The National Football League’s postseason started last weekend. The winner-take-all tournament features 14 teams vying for the Super Bowl title. But after a month in which a record number of players had been added to the lists of the COVID-positive, that number has suddenly come to approach zero. It’s almost as if the playoffs were the antidote to COVID-19 in the NFL.
Between Dec. 1-27, 521 players on the league’s 32 teams were added to the league’s reserve/COVID-19 list, CBS Sports reported. The NFL even had to postpone three games because rosters of several teams were depleted. During the penultimate week of the regular season, a record number were on the list. The week before the playoffs started, there were 80 players listed.
With just over half the league eliminated, you would expect the numbers to be fewer now. But entering that first weekend of the playoffs, the 12 teams playing (two other teams had the week off) had a combined seven players on the infected list. Seven of the teams did not have any players on the list.
It’s a New Year’s miracle! And this happened as cases were surging in the world, the country, and the league.
The NFL recently revised its policies, shortening quarantine periods by half to match recent recommendations by the Centers for Disease Control and Prevention. And regular COVID-19 testing for vaccinated players and team staffers has been discontinued unless someone admits to having symptoms. Furthermore, any player, coach, or team staffer who tests positive for COVID-19 can return just one day later, so long as he has two negative tests in that time frame.
The NFL stated the changes had been agreed upon just before the league’s playoffs solely because of its experiences with the omicron variant. Research revealed omicron was more contagious but far less severe. Approximately one-third of infected players had mild symptoms, and nearly two-thirds were completely asymptomatic.
“I think this is a new phase of the pandemic,” said Allen Sills, the NFL’s chief medical officer. “We’ve got an evolving virus and a landscape that’s changing. And therefore, we’re going to need to evolve our solutions.”

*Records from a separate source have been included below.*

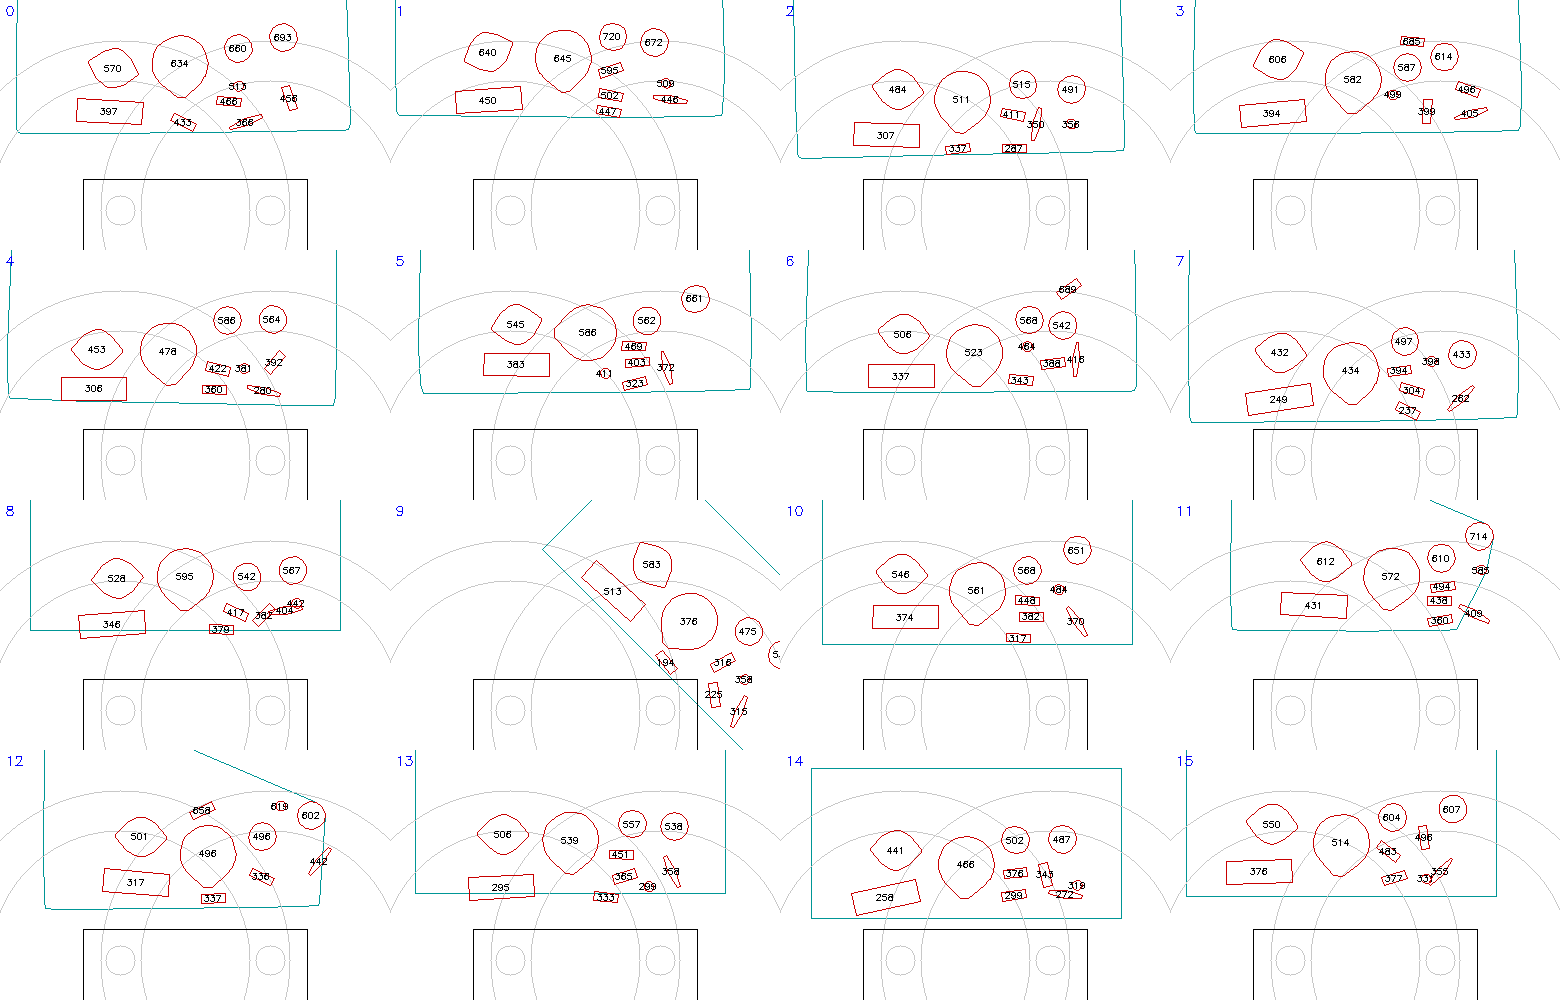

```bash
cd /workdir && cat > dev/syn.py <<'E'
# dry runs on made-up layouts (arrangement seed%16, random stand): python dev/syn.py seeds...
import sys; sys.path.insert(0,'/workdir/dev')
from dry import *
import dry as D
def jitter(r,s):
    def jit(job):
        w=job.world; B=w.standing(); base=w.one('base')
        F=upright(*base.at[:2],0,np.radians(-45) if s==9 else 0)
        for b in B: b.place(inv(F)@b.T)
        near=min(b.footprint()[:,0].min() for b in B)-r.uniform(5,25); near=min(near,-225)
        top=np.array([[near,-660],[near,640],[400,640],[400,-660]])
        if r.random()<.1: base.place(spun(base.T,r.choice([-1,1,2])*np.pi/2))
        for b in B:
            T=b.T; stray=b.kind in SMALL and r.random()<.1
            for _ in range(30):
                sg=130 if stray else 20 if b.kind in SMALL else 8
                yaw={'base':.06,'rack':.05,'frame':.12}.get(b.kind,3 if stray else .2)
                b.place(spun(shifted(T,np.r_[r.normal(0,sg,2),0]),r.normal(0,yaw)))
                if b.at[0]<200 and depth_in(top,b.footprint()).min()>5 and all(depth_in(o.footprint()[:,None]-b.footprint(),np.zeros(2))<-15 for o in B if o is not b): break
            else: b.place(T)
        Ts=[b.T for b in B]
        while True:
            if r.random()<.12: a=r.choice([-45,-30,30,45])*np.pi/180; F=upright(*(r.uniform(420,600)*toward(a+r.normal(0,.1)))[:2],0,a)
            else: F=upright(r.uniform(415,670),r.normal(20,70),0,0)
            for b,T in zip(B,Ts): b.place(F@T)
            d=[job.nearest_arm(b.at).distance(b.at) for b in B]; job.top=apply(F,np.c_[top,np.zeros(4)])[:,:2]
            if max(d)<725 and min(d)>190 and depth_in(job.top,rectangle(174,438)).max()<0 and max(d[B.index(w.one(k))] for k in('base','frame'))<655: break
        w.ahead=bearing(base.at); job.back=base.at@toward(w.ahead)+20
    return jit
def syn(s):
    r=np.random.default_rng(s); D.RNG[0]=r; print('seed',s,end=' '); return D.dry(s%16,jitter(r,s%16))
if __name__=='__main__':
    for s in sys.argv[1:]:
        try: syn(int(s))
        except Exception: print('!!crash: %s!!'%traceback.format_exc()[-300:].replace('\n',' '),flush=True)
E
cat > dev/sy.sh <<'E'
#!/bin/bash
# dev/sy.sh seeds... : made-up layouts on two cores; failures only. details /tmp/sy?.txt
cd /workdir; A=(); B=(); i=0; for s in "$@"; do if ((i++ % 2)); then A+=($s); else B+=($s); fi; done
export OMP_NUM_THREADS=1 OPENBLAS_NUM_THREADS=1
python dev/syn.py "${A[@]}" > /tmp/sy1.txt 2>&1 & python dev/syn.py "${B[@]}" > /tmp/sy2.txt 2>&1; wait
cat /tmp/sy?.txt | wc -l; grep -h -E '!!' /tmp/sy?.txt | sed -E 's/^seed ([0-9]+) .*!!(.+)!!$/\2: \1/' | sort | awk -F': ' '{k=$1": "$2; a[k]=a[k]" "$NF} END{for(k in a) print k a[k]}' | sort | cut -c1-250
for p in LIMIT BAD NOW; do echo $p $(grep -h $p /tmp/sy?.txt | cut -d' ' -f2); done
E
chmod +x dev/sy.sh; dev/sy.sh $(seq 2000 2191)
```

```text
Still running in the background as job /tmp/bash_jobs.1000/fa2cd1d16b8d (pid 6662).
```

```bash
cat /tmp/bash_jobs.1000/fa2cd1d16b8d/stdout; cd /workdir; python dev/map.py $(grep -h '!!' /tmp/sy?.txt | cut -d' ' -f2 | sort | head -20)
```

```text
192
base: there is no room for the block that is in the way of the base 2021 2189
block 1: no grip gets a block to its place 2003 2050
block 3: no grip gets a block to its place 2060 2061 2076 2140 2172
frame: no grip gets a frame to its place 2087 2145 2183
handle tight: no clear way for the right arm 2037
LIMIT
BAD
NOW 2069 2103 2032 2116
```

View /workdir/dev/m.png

For all the talk of the seriousness of COVID-19, is it coincidental that just as the league’s most important part of the season starts, the number of players listed on the COVID-19 reserve lists significantly drops? Maybe science supports this decision — indeed, it might be the first time all season the NFL has had a rational, cogent COVID-19 policy. But when the rules change like this, apparently to accommodate the playoffs, it makes people question the legitimacy of public health advice.